嚴世君并不喜歡北京,他生于斯長于斯,長大之后卻極度避免來這里。
北京人多,他要應酬的人也多。
他找親戚解決了產品各種證書批號的事,各處走了走,少不得被許多人邀約相聚。
坐在ktv包廂里,嚴世君被人眾星拱月的圍在中間,幾個也想著自己做點事業的童年玩伴與他交流做生意的事,又有許多俊男美女來跟他敬酒,陪他唱歌,陪他說笑。
嚴世君說:“抱歉,我戒酒了。”
他的一位童年玩伴開玩笑的說:“君哥結婚了,戒酒是要造人呢,你們都省省吧。”
眾人大笑,有不時相的姑娘假裝天真的問:“君哥夫人是什么樣的美人啊?”
嚴世君笑笑不說話,心里苦澀的很。他坐了一會兒就告辭走了。
華悠的不辭而別有點像是對他全盤否定。
一月。
華悠教的第一批學生畢業了,他也轉了正。
剛做這份工作的時候他是有點膽怯的,他平時話就不多,當老師就要不停的說,實在是有點難為他。
結果他做的很好,另外一個老師教了他很多跟學生的溝通技巧,他很有耐心說話又溫柔,學生都挺喜歡他的,都不叫他華老師,叫華哥,還總是攛掇他把胡子剃了。

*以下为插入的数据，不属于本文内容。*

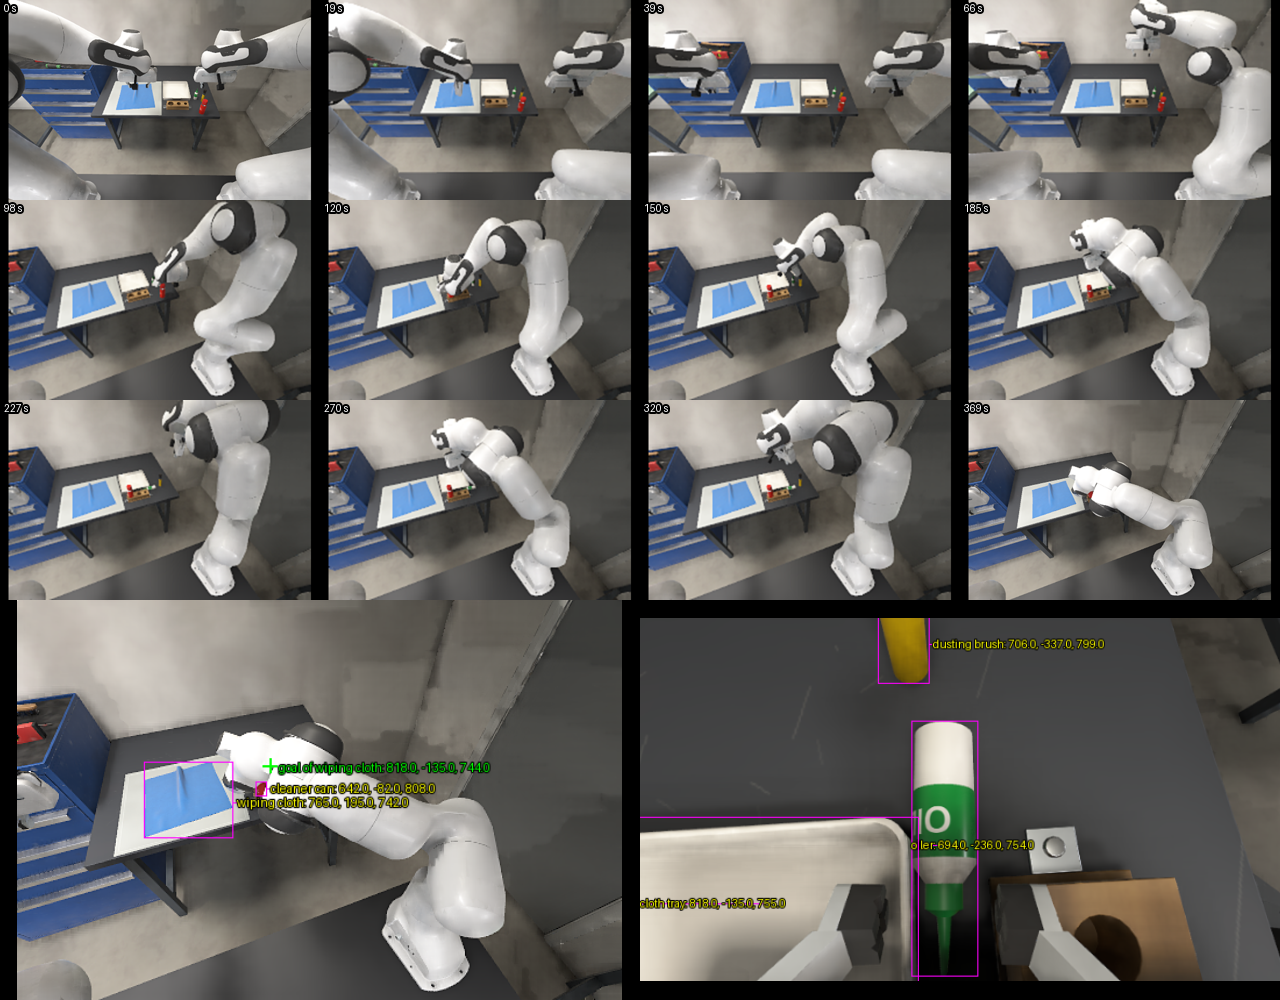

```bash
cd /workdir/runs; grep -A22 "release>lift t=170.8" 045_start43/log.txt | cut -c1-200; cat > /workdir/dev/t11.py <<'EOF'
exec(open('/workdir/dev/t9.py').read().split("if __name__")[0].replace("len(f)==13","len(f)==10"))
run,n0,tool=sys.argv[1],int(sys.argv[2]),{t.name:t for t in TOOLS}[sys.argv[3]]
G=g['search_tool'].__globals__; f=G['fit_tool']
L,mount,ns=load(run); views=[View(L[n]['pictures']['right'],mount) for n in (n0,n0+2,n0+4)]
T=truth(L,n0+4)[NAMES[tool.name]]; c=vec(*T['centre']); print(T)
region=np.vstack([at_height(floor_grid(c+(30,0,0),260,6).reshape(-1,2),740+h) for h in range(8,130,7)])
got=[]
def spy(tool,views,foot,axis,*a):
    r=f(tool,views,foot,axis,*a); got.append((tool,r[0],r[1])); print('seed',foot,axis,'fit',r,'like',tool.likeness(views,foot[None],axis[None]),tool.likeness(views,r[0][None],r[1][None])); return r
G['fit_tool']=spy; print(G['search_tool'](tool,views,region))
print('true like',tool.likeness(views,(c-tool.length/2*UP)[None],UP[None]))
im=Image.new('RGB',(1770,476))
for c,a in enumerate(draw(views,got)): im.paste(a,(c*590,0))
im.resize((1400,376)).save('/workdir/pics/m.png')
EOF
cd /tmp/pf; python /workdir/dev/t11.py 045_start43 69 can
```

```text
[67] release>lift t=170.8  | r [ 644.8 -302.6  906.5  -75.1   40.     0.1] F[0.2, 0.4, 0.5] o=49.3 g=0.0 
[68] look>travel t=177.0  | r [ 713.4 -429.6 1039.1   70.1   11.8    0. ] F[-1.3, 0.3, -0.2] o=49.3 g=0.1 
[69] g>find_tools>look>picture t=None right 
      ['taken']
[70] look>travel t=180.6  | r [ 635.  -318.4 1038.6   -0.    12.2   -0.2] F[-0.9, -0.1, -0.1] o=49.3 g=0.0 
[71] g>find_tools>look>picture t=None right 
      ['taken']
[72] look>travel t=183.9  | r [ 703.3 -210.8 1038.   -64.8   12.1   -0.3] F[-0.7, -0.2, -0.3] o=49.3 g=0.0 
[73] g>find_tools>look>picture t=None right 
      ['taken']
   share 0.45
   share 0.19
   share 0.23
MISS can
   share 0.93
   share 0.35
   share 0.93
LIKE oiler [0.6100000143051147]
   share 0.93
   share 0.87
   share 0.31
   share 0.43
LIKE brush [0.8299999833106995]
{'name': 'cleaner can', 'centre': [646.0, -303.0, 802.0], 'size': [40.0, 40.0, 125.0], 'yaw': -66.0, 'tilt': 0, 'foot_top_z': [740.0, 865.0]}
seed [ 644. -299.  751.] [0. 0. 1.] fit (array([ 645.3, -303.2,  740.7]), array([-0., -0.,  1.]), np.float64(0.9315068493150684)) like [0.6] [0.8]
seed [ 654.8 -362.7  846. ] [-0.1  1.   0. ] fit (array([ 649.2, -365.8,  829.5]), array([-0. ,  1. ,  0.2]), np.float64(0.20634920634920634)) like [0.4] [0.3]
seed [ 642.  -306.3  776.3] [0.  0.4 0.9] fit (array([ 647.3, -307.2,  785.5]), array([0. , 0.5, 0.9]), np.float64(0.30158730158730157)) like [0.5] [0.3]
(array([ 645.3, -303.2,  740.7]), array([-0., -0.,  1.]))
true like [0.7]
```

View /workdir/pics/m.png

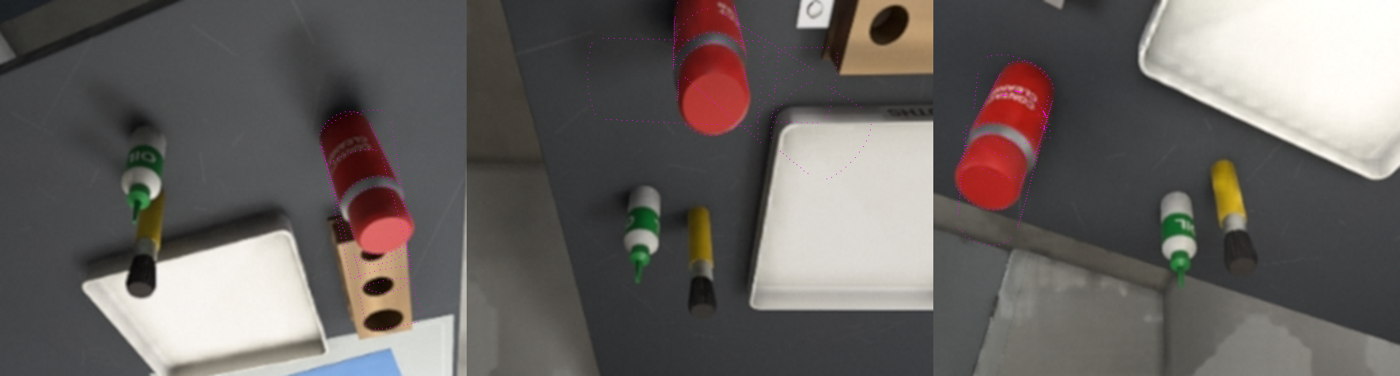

他漲了點工資就琢磨著換個住處。他現在合租的房間是客廳隔的房間,他以前也都愛租客廳,空間大,有的還有個大陽臺,但是沒想到客廳的隔音太差,以前他聽不見完全沒有影響,隔壁的室友是個晚上直播游戲的小主播,總是吵吵鬧鬧到晚上一兩點,他只能帶著耳塞睡。